Pressure has come on Sinn Féin to change its abstentionist policy within the context of Brexit as majority of people in Northern Ireland voted to stay in the EU.

Given that the decisions being made in the House of Commons now will directly affect the future of the island of Ireland, the argument made from Sinn Féin opponents such as Martin and Flanagan is that with such tight margins in the Commons they could help swing votes towards a more favourable result for Ireland.

Writing in the Guardian in March, Sinn Féin MP Paul Maskey said that sitting in the British parliament is “not what I was elected for”.

“We are not British MPs,” he said. “We are Irish MPs and we believe the interests of the Irish people can only be served by democratic institutions on the island of Ireland.

Sinn Féin goes to the electorate seeking a mandate for that position. We are elected as MPs who vote for Sinn Féin not to take seats at Westminster.

Maskey went on to say that the “people of Ireland will not find a solution to Brexit in the parliament that is imposing it”.

Crucial votes

Even if Sinn Féin were to take its seats and vote against the government, it’s not a certainty that it could defeat the Conservatives on any crucial topics, given how the mathematics of the Tory majority is borne out.

There are 650 MPs elected to the House of Commons. Four of them – the house speaker and the deputy speakers – do not vote, unless there is a tie break.

When you add in the seven Sinn Féin MPs who abstain, it means that the maximum amount of MPs that could vote in a regular vote would be 639.

To win a vote, 320 MPs must back a proposal.

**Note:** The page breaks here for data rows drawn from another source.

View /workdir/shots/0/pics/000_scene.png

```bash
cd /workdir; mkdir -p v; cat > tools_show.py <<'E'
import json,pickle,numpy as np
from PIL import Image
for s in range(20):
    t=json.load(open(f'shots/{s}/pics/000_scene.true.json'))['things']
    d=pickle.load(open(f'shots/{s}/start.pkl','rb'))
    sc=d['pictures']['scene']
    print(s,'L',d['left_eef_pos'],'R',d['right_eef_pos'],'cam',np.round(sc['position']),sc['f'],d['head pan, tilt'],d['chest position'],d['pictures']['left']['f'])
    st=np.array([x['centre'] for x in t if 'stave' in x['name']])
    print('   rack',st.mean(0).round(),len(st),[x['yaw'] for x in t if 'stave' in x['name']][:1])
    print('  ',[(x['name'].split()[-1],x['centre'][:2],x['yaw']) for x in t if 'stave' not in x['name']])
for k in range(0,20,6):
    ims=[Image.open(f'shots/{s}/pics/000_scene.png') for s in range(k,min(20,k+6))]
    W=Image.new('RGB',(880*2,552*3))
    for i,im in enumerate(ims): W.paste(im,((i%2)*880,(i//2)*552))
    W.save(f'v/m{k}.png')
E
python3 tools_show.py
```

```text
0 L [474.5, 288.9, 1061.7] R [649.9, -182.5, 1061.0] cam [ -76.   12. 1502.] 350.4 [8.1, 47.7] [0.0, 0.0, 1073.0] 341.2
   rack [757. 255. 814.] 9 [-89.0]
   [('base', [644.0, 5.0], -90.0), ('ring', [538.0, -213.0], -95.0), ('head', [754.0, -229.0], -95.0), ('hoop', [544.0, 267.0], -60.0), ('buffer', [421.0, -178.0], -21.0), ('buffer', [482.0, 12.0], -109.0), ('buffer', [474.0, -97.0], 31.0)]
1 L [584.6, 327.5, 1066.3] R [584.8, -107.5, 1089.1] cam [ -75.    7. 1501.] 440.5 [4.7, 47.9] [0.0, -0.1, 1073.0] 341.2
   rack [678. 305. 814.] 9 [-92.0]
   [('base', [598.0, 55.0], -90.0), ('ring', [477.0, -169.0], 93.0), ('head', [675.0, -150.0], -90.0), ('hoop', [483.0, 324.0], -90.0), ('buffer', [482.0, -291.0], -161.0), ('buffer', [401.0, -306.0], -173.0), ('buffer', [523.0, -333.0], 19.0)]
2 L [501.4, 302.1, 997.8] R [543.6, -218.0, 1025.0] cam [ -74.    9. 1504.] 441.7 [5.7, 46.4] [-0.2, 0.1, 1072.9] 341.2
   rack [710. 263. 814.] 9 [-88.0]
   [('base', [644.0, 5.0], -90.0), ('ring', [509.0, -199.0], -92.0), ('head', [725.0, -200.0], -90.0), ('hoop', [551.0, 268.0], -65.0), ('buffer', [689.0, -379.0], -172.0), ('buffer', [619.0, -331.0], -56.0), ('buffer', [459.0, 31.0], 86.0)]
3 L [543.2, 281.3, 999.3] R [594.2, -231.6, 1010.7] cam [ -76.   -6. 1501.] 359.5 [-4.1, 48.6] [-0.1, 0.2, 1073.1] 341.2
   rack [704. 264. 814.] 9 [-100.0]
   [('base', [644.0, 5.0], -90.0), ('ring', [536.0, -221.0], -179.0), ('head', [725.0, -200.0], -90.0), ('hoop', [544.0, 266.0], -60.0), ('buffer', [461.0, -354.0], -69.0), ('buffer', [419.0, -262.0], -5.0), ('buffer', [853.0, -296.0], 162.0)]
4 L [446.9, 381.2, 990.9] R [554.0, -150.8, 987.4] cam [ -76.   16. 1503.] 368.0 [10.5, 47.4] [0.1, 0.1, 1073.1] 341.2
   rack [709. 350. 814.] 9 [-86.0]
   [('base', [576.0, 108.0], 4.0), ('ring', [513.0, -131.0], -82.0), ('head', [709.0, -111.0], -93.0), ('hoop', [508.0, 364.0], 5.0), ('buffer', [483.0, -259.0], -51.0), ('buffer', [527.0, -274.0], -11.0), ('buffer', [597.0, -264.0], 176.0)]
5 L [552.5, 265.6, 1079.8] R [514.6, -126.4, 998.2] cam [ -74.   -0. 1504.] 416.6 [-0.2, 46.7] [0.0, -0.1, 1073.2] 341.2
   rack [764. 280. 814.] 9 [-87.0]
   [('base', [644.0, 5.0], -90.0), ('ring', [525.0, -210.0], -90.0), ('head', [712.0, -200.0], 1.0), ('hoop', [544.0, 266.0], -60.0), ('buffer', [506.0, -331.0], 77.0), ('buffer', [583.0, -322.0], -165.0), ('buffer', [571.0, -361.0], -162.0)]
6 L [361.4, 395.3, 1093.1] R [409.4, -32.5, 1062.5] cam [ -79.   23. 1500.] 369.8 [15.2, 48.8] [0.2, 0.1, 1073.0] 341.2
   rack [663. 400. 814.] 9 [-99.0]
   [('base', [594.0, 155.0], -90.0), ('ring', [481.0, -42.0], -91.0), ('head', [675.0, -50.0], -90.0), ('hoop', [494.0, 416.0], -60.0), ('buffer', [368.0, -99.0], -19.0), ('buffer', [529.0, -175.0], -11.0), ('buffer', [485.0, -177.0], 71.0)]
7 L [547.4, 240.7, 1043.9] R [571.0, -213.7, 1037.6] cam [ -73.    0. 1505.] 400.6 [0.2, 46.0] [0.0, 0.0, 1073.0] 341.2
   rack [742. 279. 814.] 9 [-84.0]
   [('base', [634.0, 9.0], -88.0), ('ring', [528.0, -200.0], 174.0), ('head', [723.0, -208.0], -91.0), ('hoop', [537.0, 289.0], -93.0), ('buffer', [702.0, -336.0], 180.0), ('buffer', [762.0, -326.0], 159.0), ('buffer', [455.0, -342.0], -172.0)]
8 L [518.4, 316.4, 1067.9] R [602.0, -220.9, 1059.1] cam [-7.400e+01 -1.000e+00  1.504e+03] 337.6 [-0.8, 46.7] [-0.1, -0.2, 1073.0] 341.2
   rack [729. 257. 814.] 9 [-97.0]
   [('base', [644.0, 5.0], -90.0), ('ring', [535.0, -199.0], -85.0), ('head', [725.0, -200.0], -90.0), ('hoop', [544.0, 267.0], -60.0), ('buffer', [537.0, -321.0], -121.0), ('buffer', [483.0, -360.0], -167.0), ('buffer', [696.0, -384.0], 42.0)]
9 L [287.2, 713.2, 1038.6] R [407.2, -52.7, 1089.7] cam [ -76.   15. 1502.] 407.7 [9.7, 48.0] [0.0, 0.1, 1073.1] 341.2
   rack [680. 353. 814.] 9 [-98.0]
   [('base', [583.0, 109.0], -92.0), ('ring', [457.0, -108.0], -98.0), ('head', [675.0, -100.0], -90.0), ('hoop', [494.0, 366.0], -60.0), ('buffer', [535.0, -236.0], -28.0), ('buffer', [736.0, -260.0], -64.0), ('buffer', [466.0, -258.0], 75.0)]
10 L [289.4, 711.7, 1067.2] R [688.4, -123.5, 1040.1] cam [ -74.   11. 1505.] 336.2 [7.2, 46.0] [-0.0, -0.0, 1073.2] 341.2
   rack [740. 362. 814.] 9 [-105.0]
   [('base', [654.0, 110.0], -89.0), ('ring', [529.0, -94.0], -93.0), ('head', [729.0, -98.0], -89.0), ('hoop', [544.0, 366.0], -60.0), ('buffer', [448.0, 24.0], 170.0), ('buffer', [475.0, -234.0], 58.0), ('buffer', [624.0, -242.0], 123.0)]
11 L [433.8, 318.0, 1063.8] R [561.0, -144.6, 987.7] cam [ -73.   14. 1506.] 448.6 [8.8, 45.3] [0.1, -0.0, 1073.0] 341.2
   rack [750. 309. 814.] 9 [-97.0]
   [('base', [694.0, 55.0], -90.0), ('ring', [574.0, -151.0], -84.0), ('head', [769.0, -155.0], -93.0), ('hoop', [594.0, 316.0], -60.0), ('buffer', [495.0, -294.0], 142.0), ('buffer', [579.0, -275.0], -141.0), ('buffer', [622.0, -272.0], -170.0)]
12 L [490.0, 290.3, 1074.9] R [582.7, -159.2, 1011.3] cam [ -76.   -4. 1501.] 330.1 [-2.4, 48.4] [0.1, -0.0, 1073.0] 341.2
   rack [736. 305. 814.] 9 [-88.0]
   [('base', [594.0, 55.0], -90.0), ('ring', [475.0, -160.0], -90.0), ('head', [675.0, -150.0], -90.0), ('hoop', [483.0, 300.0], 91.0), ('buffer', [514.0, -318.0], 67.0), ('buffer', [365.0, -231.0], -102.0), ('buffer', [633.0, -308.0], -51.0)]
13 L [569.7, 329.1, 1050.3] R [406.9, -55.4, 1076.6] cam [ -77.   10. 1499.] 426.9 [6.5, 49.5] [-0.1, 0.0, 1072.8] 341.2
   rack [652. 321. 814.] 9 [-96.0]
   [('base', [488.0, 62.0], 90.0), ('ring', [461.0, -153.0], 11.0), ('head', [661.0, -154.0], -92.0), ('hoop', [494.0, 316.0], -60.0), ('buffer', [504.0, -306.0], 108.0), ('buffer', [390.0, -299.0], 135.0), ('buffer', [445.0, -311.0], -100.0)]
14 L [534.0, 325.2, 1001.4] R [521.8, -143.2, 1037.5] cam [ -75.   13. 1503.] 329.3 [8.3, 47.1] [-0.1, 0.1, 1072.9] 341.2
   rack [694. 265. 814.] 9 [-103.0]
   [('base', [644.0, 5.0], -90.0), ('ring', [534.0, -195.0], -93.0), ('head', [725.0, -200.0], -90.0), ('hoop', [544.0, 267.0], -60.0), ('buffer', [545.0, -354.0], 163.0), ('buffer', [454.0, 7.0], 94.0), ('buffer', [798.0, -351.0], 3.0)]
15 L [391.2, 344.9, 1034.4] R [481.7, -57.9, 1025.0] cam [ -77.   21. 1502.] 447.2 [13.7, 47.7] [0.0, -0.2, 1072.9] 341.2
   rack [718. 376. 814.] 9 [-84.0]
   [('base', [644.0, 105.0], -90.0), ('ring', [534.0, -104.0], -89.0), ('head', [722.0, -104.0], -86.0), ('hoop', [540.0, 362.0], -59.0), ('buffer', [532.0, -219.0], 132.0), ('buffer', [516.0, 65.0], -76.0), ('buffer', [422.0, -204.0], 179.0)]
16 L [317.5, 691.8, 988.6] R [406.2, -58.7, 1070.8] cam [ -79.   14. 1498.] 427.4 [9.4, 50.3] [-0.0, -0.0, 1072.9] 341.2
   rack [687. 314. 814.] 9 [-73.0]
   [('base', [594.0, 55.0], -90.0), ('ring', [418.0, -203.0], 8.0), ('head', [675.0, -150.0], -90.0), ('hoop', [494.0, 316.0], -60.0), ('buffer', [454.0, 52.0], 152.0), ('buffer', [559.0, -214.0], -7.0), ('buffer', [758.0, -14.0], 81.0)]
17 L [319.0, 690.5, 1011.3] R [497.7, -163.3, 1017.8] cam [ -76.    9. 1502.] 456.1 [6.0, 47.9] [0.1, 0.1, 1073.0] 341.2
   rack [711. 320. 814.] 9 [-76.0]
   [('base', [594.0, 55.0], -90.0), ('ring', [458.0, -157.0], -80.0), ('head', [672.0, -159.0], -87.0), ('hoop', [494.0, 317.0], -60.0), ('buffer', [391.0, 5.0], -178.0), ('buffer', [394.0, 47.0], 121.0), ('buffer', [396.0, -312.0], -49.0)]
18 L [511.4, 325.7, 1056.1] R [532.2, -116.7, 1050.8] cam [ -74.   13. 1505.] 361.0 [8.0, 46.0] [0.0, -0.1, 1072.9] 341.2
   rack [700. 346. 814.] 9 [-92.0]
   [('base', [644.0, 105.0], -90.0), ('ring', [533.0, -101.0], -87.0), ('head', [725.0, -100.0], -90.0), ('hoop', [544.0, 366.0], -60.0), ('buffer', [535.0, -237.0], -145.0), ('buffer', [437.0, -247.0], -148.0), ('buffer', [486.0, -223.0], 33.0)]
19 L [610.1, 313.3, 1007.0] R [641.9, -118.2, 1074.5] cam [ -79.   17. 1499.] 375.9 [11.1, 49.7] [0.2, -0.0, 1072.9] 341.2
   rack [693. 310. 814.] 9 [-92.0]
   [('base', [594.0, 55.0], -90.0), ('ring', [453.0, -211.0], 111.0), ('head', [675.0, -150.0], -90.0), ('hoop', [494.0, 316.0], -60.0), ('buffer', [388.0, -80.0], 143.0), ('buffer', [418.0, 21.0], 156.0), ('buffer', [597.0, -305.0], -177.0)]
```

Theresa May’s Conservative party has 316 seats, and it has also secured the support of the 10 seats from the DUP.

When it stands alone against the rest of the Commons, it has 326 votes which is a majority of six. If Sinn Féin was to reverse its abstentionist policy, the government would still win crucial votes if all party members and the DUP voted with it.

The number of MPs who could vote would increase to 646, meaning a motion would pass with 324 votes.

May just has enough to win in such a scenario, but this also does not reflect the divisions within her own party.

The hardline Brexiteers don’t agree with the pro-EU section of the party, which has left the Prime Minister faced with a string of senior resignations from within her own Cabinet over the past week. It has also meant she’s faced opposition when it has come to getting key Brexit motions through.

Regardless of whether a Sinn Féin vote could swing a vote that would be more favourable for Ireland or not, its long-standing policy shows no signs of changing. Furthermore, it has long been a tactic of political opponents of Sinn Féin to attack this policy at various junctures.

Speaking on RTÉ’s News at One yesterday, Sinn Féin vice president Michelle O’Neill said that the votes of party MPs wouldn’t have made a bit of difference earlier this week.

“We have a British government that has spent the past two years in-fighting,” she said.

“If we boil these down, what we clearly have here is a British government in disarray and doesn’t know what it’s doing.

The numbers don’t stack up. It’s nonsense. We need to protect the island of Ireland’s interest… We need to make sure the backstop is the absolute bottom line… This will not be sorted out in the House of Commons or in Westminster.